KOMPAS.com - Sri Susuhunan Pakubuwono IV adalah raja Kasunanan Surakarta ketiga, yang bertakhta antara 1788-1820.
Selama berkuasa, ia dikenal sebagai raja pemberani yang tidak mau tunduk kepada Belanda dan seorang pemeluk Islam yang taat.
Sikap Pakubuwono IV itu kemudian memicu VOC membentuk aliansi dengan Hamengkubuwono I dan Mangkunegara I untuk melawannya.
Pakubuwono IV adalah putra Pakubuwono III yang ketika lahir pada 2 September 1768 diberi nama Raden Mas Subadya.
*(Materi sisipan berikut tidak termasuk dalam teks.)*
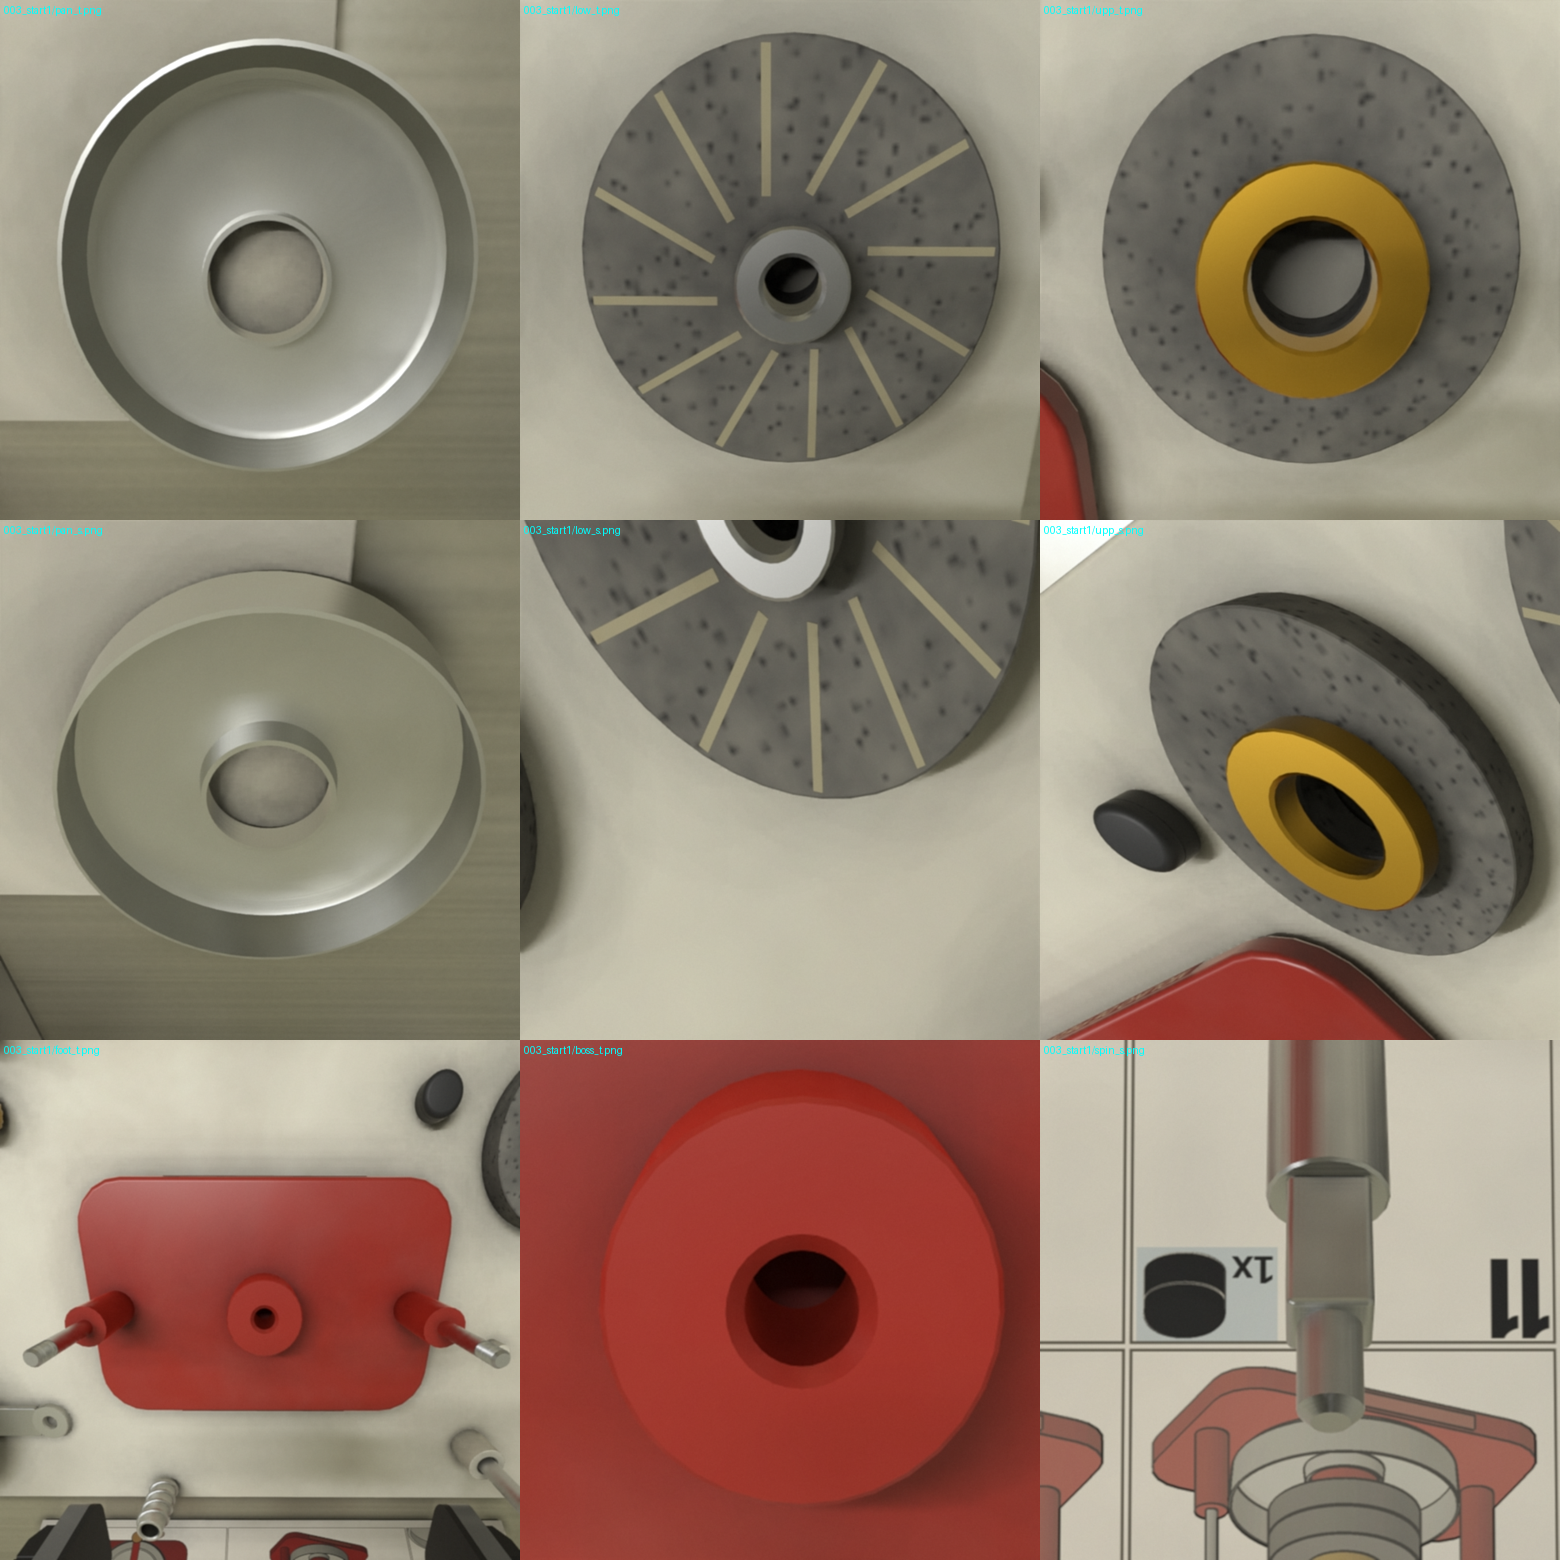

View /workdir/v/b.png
Ibunya bernama GKR Kencana, permaisuri keturunan Sultan Demak.
Raden Mas Subadya naik takhta pada 29 September 1788, enam hari setelah wafatnya Pakubuwono III.
Setelah itu, ia menyandang gelar Sri Susuhunan Pakubuwono IV dan resmi menjadi raja Kasunanan Surakarta ketiga.
Pakubuwono IV juga dikenal sebagai Sunan Bagus, karena naik takhta pada usia muda (20 tahun) dan berwajah tampan.
Baca juga: Sri Susuhunan Pakubuwono V: Raja di Balik Lahirnya Serat Centhini
Berbeda dengan ayah dan kakeknya yang tunduk terhadap VOC, Pakubuwono IV adalah raja pemberani yang sangat membenci kehadiran bangsa Belanda.
Selain itu, sebagai pemeluk Islam yang taat, Pakubuwono IV mengangkat para ulama dalam pemerintahannya.
Namun, oleh para pejabat istana yang menganut Islam Kejawen, sikapnya dianggap terlalu keras, terutama dalam menyingkirkan para kerabat yang tidak sepaham dengannya.
Hal ini kemudian memicu konflik yang berujung pada Peristiwa Pakepung.
Peristiwa Pakepung terjadi pada November 1790, hanya dua tahun setelah Pakubuwono IV naik takhta.
Pakepung adalah insiden pengepungan Keraton Surakarta oleh persekutuan VOC, Hamengkubuwono I dari Kasultanan Yogyakarta, dan Mangkunegara I dari Kadipaten Mangkunegaran.
Ketiga pihak tersebut bekerjasama karena sama-sama menganggap gaya kepemimpinan Pakubuwono IV dapat membahayakan kedudukan mereka.
Tidak hanya itu, Pakubuwono IV juga mendapatkan tekanan dari dalam istananya sendiri, yang menuntut agar para penasihat rohaninya segera disingkirkan.